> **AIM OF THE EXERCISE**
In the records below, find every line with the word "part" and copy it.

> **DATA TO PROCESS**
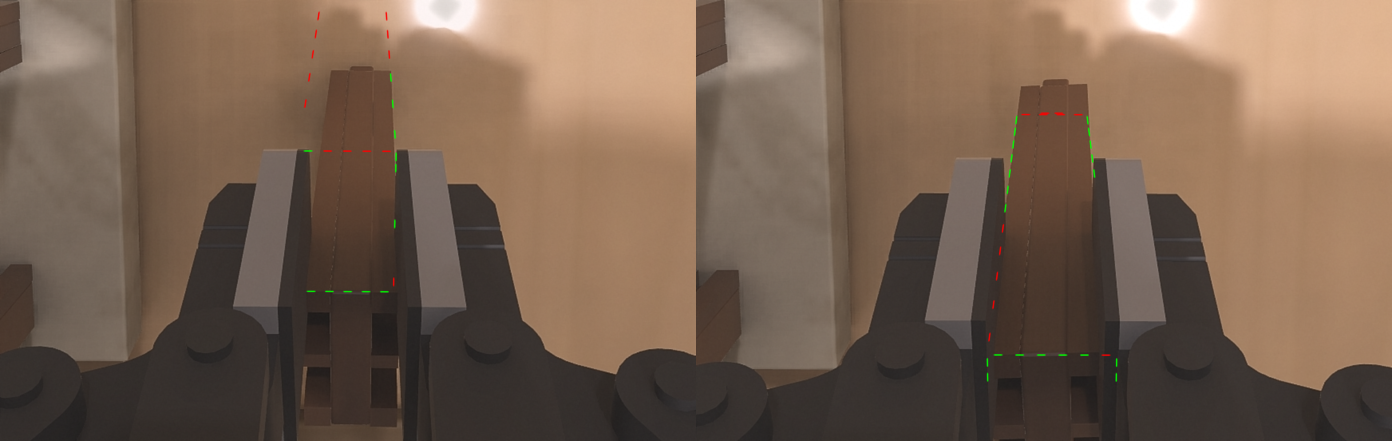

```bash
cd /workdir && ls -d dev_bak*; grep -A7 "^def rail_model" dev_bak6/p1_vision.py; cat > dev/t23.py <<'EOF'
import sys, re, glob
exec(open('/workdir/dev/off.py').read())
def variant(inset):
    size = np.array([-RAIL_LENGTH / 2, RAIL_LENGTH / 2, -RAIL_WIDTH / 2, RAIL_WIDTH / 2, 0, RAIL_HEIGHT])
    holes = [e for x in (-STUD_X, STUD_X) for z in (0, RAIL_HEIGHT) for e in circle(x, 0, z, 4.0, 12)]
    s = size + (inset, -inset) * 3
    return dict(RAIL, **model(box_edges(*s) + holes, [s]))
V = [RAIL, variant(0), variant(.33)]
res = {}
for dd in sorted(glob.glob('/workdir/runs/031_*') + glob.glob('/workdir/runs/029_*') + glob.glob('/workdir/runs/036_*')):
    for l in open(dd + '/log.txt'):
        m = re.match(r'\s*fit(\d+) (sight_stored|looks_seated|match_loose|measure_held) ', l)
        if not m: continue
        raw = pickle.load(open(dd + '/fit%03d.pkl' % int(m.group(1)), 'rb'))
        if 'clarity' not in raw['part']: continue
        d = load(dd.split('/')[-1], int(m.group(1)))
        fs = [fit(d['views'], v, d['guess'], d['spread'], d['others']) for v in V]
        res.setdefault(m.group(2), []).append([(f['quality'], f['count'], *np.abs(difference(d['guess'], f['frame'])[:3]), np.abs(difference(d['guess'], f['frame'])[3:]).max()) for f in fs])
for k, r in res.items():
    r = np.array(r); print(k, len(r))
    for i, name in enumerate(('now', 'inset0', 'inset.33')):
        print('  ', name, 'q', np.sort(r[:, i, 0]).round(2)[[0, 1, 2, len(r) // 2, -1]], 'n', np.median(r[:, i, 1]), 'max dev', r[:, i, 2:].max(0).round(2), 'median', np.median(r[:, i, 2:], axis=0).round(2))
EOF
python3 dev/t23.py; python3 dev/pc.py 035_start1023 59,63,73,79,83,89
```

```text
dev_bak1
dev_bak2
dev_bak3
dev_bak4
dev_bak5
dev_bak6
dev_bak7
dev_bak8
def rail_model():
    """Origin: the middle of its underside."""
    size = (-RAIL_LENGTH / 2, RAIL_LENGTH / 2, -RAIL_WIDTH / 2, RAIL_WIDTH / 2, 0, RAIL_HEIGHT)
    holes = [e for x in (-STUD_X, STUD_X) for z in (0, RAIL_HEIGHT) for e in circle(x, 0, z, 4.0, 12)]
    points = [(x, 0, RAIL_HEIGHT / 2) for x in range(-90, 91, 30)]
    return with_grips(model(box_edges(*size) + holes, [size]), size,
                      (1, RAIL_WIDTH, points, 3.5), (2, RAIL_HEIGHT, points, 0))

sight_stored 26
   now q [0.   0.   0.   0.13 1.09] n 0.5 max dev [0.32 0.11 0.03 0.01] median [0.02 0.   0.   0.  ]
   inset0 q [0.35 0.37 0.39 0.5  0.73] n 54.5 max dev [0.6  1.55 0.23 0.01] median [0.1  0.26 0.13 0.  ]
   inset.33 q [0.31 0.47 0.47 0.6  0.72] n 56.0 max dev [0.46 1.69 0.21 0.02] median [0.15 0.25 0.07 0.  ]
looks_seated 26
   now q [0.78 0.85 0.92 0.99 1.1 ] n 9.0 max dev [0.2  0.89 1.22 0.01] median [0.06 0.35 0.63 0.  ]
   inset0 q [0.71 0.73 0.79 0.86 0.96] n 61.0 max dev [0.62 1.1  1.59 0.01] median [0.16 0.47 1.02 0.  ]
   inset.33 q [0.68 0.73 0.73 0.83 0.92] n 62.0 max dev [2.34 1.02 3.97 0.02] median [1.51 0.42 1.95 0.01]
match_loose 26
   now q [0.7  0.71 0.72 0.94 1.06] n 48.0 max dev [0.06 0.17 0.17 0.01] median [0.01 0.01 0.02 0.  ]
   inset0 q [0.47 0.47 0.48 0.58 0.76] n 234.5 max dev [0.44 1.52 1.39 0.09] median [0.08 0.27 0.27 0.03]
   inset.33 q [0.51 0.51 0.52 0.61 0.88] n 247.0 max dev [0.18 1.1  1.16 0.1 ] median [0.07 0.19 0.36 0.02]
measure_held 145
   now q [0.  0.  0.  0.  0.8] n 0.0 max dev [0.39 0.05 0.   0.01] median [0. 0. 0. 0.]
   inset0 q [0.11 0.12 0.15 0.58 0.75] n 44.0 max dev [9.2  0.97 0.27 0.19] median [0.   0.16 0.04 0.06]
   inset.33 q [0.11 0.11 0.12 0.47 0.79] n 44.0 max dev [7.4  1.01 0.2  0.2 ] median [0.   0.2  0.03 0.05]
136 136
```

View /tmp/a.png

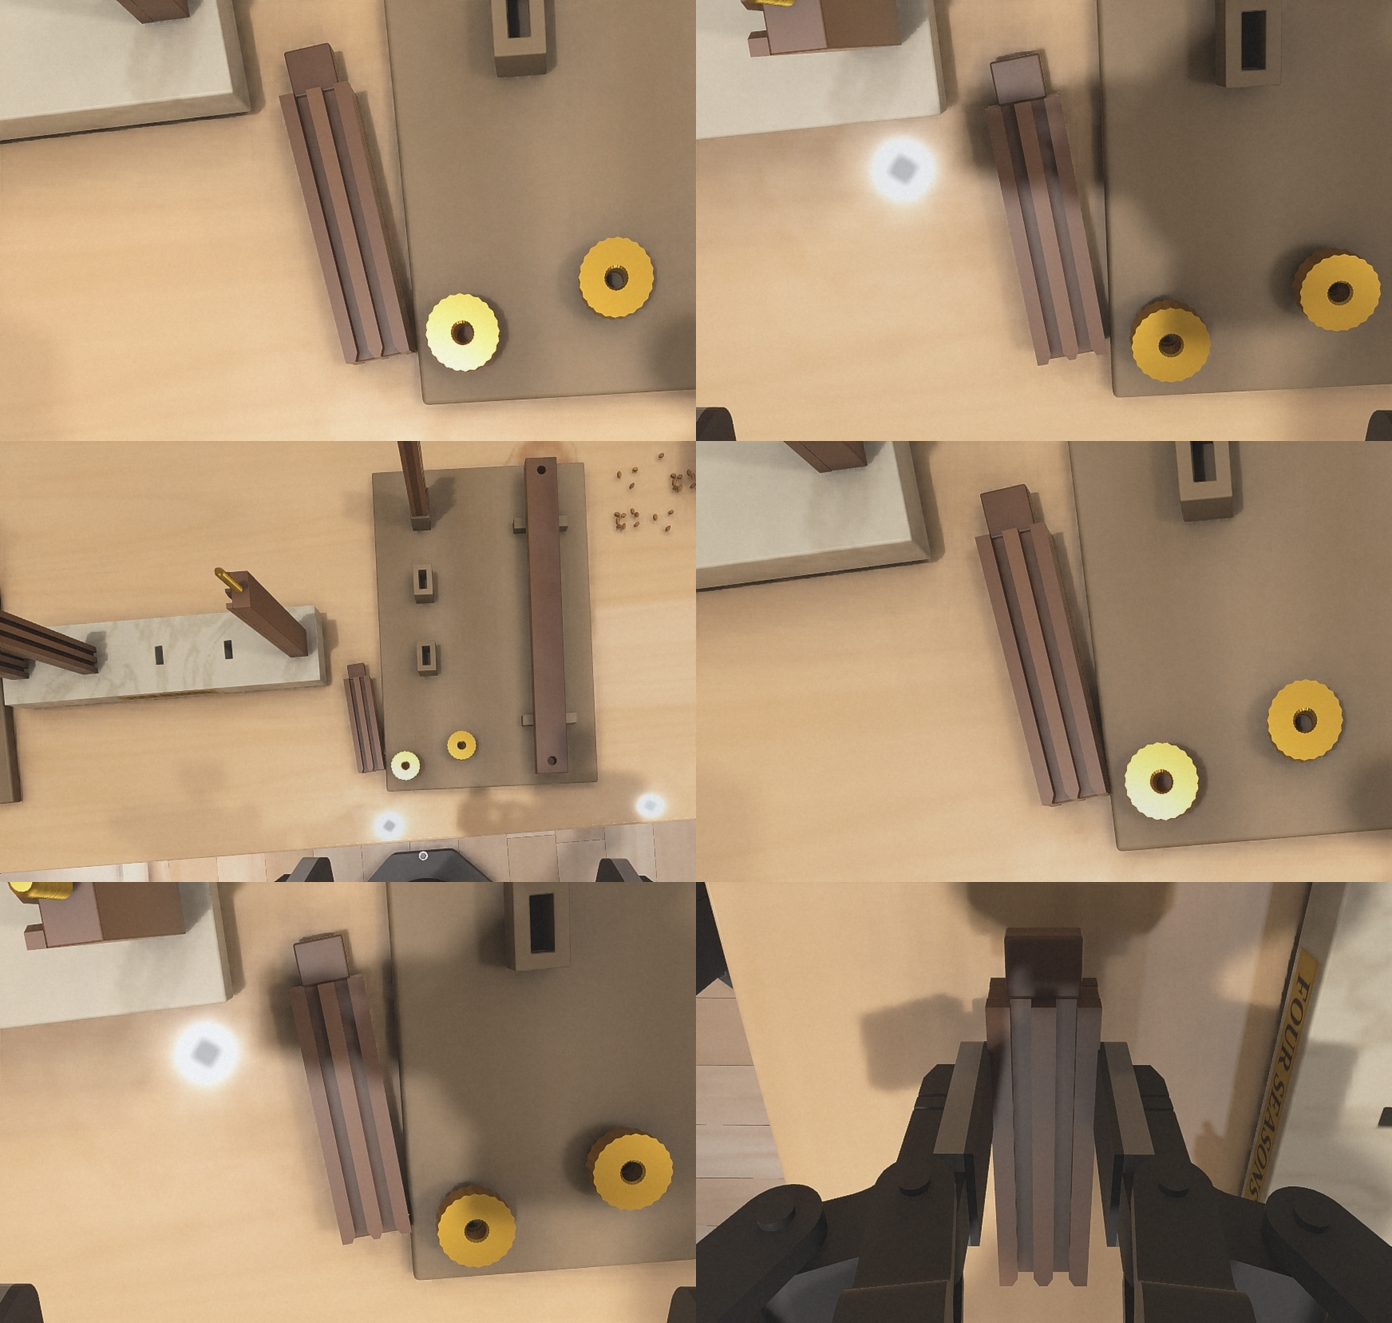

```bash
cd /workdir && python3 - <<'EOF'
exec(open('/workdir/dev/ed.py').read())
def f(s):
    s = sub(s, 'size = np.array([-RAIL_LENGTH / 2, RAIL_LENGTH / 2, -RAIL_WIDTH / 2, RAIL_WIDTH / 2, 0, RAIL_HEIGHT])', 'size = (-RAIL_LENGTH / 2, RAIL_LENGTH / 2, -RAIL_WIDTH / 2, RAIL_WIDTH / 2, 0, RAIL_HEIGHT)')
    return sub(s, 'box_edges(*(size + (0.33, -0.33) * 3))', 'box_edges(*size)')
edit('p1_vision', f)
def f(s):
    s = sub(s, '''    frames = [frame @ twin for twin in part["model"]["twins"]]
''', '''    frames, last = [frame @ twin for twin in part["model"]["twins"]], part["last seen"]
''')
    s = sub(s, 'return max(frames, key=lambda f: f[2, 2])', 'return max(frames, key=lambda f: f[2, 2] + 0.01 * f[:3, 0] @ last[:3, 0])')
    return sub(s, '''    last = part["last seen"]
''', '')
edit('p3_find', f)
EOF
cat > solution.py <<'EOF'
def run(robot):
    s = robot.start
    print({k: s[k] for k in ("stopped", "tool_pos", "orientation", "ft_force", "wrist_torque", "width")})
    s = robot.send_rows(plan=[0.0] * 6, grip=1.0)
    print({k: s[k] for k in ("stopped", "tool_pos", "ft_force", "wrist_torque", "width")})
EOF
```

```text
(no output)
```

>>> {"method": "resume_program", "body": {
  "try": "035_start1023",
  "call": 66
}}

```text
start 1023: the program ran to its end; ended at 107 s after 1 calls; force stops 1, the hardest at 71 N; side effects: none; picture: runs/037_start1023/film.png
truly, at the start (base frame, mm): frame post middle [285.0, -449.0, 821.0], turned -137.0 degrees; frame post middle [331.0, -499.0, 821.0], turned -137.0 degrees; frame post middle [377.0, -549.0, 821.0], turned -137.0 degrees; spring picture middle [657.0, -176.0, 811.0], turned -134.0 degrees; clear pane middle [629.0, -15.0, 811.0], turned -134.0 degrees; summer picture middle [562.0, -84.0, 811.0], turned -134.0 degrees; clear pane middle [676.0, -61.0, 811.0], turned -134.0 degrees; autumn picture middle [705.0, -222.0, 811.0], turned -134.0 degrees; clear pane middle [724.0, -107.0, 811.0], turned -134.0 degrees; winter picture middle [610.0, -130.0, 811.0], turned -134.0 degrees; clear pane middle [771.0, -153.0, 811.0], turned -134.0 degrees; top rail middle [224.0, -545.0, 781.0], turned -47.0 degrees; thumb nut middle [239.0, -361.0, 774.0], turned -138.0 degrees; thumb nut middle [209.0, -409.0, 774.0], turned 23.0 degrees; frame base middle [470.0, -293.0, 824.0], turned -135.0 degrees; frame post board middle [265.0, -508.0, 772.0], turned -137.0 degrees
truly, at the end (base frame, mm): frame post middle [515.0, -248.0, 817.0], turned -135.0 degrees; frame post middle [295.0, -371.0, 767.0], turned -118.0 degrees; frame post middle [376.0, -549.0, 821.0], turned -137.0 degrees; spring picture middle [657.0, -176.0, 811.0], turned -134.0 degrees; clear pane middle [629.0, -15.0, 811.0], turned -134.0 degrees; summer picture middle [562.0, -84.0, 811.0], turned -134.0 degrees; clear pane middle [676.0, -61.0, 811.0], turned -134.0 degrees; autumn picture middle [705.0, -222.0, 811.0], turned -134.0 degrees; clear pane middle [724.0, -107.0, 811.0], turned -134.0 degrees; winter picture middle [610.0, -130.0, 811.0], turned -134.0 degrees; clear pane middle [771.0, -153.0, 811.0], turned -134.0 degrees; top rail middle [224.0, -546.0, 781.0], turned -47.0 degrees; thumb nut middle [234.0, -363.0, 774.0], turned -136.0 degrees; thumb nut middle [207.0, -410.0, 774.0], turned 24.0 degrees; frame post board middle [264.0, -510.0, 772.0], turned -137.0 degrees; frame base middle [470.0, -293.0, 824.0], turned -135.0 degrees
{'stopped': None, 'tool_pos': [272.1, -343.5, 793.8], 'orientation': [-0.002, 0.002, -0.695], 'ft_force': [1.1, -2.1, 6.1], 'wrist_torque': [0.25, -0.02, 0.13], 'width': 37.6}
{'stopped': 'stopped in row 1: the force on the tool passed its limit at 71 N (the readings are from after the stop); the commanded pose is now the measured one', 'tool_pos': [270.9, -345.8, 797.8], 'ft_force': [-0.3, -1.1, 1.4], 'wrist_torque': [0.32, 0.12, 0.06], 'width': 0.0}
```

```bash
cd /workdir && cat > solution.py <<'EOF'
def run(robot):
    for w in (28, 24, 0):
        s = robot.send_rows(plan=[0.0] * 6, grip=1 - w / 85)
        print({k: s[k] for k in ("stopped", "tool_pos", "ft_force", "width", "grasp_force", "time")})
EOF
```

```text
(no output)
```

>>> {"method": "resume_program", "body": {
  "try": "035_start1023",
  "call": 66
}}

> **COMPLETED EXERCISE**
        if 'clarity' not in raw['part']: continue
    s = sub(s, '''    frames = [frame @ twin for twin in part["model"]["twins"]]
''', '''    frames, last = [frame @ twin for twin in part["model"]["twins"]], part["last seen"]
    return sub(s, '''    last = part["last seen"]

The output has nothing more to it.